Not that the paths can overlap, e.g. multiple paths can include the same edge (link). Mathematically, this sum corresponds to
\[\frac{dL}{d\mathbf{x}} = \mathcal{D}_{L\mathbf{x}} + \mathcal{D}_{L\mathbf{y}}\mathcal{D}_{\mathbf{y}\mathbf{x}} + \mathcal{D}_{L\mathbf{z}}\mathcal{D}_{\mathbf{z}\mathbf{y}}\mathcal{D}_{\mathbf{y}\mathbf{x}}.\]
Similarly \(dL/d\mathbf{w}\) would correspond to the sum of all six paths from \(\mathbf{w}\) to \(L\).
Factorizing paths
Summing over paths can be a tricky combinatorics problem, and it can be useful to think about different ways to factorize the sum. The key point is to look for common terms. For instance, the sum
\[\frac{dL}{d\mathbf{w}} = \mathcal{D}_{L\mathbf{x}}\mathcal{D}_{\mathbf{x}\mathbf{w}} + \mathcal{D}_{L\mathbf{y}}\mathcal{D}_{\mathbf{y}\mathbf{x}}\mathcal{D}_{\mathbf{x}\mathbf{w}} + \mathcal{D}_{L\mathbf{z}}\mathcal{D}_{\mathbf{z}\mathbf{y}}\mathcal{D}_{\mathbf{y}\mathbf{x}}\mathcal{D}_{\mathbf{x}\mathbf{w}}\]
\[+ \mathcal{D}_{L\mathbf{y}}\mathcal{D}_{\mathbf{y}\mathbf{w}} + \mathcal{D}_{L\mathbf{z}}\mathcal{D}_{L\mathbf{y}}\mathcal{D}_{\mathbf{y}\mathbf{w}} + \mathcal{D}_{L\mathbf{z}}\mathcal{D}_{\mathbf{z}\mathbf{w}}\]
can be factorized as
\[\frac{dL}{d\mathbf{w}} = \left(\mathcal{D}_{L\mathbf{x}} + \mathcal{D}_{L\mathbf{y}}\mathcal{D}_{\mathbf{y}\mathbf{x}} + \mathcal{D}_{L\mathbf{z}}\mathcal{D}_{\mathbf{z}\mathbf{y}}\mathcal{D}_{\mathbf{y}\mathbf{x}}\right)\mathcal{D}_{\mathbf{x}\mathbf{w}}\]

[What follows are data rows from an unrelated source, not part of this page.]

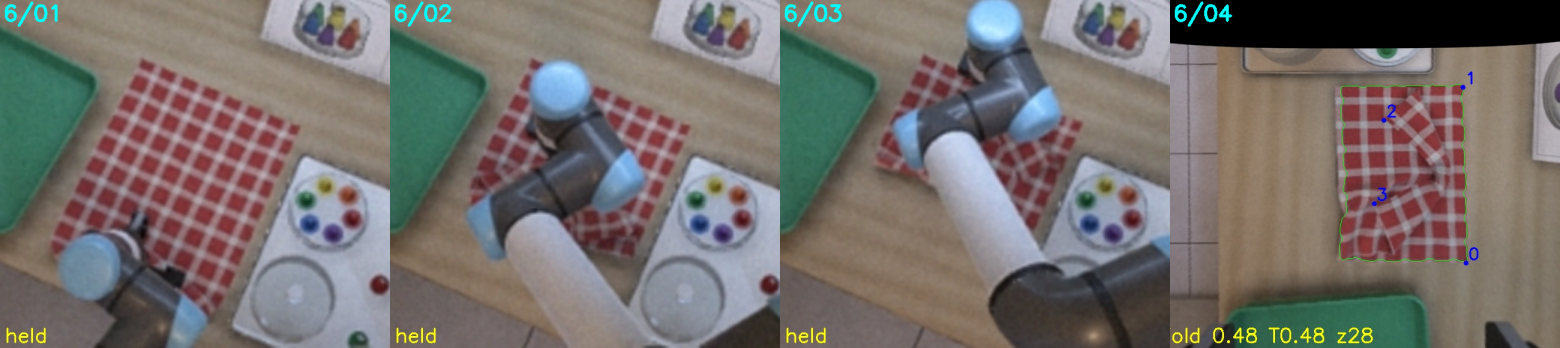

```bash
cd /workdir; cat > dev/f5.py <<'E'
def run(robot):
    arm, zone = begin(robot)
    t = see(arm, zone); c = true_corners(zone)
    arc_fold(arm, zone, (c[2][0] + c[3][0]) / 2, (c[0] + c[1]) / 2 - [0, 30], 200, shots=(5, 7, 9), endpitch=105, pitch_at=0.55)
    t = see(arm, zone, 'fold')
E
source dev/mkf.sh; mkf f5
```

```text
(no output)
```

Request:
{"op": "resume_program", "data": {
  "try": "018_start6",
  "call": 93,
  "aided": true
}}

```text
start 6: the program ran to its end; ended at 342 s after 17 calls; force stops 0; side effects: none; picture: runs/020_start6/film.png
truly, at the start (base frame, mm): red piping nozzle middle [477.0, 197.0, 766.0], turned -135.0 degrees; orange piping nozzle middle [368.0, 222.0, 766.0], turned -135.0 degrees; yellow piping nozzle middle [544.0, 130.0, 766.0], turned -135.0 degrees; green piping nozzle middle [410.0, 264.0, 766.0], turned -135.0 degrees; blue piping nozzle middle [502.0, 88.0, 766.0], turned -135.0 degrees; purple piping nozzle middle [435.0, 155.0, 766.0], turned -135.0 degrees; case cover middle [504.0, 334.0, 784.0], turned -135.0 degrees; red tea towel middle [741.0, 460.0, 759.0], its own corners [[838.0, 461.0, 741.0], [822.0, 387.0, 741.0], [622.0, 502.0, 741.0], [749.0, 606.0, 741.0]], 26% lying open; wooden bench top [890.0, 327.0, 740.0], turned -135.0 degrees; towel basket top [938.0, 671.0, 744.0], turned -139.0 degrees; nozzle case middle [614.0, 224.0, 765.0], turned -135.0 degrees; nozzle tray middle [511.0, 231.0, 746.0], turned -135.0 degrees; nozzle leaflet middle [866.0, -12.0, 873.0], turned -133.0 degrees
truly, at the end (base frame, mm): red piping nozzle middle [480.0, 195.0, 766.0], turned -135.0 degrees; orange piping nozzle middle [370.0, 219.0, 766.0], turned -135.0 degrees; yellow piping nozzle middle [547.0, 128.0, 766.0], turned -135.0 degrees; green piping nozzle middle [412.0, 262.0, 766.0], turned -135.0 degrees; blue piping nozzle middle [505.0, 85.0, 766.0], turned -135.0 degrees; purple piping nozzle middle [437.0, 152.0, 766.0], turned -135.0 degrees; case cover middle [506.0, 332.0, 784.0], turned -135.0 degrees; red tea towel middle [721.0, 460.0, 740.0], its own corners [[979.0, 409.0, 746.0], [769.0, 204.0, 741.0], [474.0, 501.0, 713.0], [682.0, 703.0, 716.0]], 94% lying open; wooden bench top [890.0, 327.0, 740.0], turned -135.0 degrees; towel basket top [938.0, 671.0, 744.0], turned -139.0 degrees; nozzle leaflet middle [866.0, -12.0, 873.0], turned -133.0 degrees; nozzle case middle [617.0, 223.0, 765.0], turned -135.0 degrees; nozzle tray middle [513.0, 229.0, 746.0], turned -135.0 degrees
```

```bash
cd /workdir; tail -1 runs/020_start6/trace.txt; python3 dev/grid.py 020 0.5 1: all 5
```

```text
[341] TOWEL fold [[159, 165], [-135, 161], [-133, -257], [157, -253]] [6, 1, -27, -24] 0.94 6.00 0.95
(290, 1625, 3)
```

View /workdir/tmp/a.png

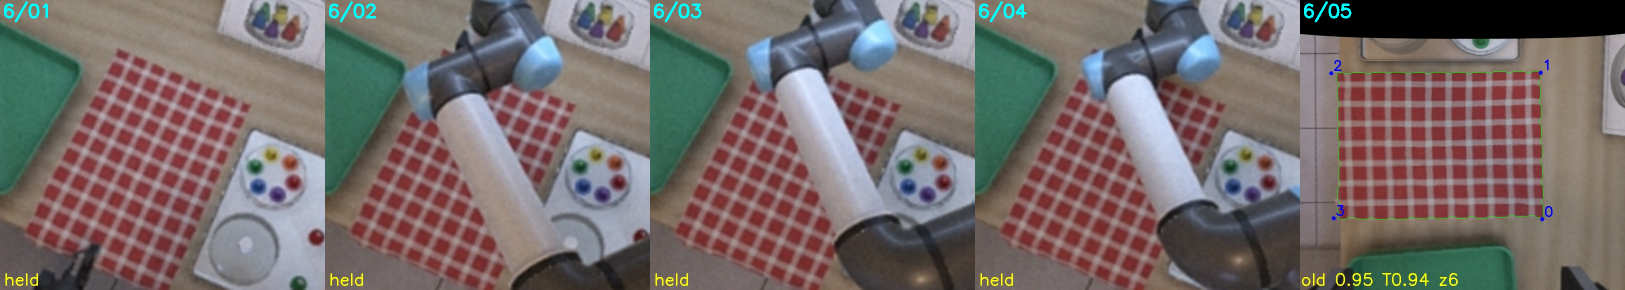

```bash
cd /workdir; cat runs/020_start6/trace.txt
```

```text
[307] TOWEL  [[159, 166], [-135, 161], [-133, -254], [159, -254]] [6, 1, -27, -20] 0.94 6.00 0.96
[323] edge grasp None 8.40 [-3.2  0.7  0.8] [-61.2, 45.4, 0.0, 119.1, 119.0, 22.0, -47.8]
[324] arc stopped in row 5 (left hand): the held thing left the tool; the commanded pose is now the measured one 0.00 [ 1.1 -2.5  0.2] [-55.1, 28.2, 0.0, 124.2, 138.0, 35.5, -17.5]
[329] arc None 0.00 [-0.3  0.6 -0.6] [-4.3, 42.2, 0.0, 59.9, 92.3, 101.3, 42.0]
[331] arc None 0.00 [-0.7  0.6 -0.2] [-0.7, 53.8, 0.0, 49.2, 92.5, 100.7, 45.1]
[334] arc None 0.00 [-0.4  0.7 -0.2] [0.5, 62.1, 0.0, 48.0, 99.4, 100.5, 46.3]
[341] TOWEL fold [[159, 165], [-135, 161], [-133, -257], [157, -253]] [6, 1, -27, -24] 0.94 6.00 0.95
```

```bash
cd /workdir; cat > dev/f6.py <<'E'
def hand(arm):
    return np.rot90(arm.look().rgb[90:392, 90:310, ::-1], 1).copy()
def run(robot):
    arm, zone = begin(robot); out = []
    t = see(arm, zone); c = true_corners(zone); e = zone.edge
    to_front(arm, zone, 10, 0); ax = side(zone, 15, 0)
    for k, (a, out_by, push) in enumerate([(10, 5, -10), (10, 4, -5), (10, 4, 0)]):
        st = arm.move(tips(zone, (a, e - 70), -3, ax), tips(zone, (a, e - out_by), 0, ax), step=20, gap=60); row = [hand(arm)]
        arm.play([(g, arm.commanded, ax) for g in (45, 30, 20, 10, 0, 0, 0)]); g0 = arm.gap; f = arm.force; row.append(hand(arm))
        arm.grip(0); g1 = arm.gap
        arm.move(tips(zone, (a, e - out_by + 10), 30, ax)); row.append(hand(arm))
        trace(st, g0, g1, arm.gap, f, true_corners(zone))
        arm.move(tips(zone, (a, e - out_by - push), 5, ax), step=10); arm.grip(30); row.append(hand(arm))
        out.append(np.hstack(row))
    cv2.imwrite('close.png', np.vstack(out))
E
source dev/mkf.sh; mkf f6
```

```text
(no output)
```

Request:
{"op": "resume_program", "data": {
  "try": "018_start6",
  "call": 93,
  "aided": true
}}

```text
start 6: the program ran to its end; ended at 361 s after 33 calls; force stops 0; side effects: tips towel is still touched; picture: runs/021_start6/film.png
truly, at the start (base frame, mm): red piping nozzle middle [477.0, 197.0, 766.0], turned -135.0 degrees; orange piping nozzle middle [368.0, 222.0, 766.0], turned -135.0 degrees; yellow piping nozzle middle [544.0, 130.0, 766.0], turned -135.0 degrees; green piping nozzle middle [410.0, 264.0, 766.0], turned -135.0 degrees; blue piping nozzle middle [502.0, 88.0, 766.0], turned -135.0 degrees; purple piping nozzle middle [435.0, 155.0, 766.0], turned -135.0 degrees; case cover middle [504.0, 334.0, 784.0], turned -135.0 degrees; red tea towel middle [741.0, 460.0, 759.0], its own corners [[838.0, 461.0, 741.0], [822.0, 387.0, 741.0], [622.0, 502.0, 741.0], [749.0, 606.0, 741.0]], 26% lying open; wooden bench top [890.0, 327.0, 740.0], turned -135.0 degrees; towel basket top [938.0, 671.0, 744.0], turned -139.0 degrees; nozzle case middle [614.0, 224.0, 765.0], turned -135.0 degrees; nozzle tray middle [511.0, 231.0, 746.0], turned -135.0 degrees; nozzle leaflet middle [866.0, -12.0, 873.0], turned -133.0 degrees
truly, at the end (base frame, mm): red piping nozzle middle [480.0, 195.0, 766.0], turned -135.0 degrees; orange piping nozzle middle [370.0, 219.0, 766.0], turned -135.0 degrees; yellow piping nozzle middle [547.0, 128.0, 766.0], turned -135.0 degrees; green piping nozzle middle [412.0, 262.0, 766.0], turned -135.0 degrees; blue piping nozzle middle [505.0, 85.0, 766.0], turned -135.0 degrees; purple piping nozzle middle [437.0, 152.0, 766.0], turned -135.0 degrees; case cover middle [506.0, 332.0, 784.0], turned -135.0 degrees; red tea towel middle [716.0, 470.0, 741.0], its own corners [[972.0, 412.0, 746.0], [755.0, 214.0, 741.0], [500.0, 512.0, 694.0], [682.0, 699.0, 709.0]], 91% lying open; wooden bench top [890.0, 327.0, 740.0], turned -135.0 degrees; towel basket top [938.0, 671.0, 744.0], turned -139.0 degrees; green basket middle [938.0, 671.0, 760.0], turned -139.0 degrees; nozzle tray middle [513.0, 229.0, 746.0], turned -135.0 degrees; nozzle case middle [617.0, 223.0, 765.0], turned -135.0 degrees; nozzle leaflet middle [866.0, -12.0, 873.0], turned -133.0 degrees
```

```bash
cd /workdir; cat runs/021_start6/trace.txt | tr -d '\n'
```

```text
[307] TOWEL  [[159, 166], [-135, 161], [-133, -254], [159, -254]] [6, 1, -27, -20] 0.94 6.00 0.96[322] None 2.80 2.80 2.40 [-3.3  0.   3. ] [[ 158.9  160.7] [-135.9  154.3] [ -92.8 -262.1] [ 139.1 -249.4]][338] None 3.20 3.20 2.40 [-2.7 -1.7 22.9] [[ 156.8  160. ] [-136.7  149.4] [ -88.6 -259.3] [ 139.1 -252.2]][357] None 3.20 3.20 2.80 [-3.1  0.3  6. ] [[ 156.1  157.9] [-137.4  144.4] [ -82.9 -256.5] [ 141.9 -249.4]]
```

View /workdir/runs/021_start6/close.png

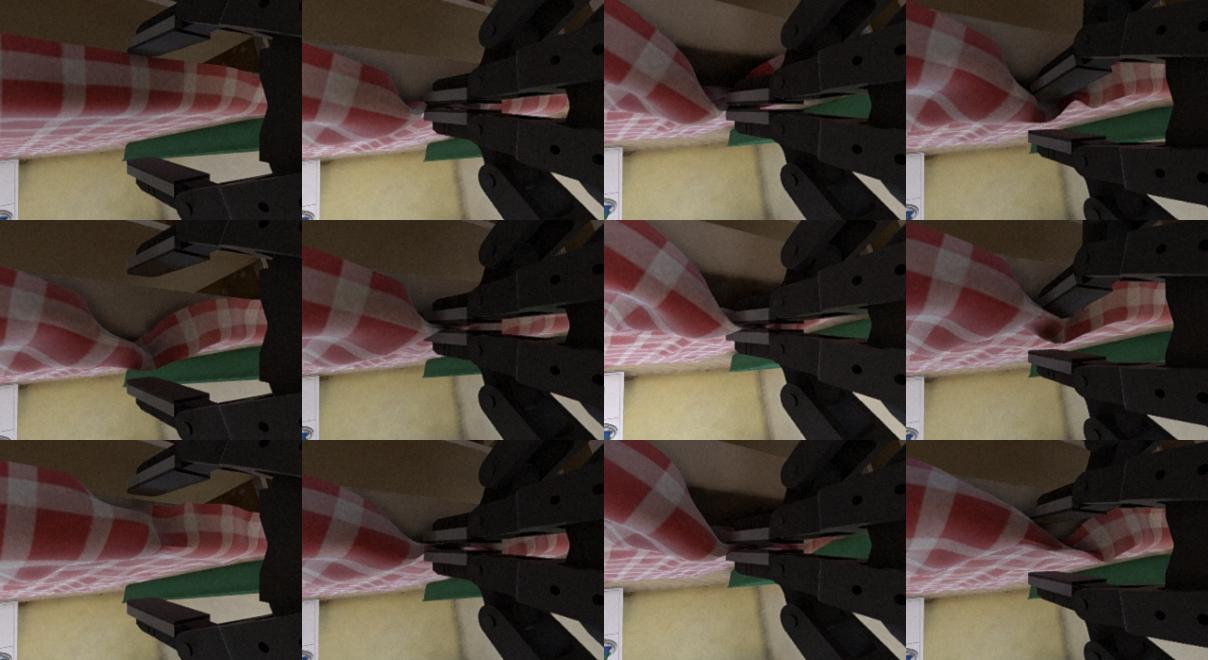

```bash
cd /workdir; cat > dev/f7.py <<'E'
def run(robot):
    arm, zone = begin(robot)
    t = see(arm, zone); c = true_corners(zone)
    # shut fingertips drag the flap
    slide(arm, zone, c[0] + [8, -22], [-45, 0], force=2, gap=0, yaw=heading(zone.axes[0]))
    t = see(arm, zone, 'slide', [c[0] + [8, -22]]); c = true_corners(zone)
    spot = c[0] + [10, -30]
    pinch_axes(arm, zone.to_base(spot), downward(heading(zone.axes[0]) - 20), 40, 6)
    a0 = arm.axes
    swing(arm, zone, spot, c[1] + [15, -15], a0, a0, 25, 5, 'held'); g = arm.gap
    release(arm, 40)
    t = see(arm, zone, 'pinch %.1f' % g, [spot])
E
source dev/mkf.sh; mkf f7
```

\[+ \left( \mathcal{D}_{L\mathbf{y}} + \mathcal{D}_{L\mathbf{z}}\mathcal{D}_{L\mathbf{y}} \right) \mathcal{D}_{\mathbf{y}\mathbf{w}} + \mathcal{D}_{L\mathbf{z}}\mathcal{D}_{\mathbf{z}\mathbf{w}},\]
which is quite a bit more palatable, and interestingly equivalent to
\[\frac{dL}{d\mathbf{w}} = \frac{dL}{d\mathbf{x}}\mathcal{D}_{\mathbf{x}\mathbf{w}} + \frac{dL}{d\mathbf{y}}\mathcal{D}_{\mathbf{y}\mathbf{w}} + \frac{dL}{d\mathbf{z}}\mathcal{D}_{\mathbf{z}\mathbf{w}}.\]
In upcoming posts we will talk about the classical factorization of back-propagation through time, as well as the e-prop factorization.
Special thanks to Helena Liu for proofreading this post.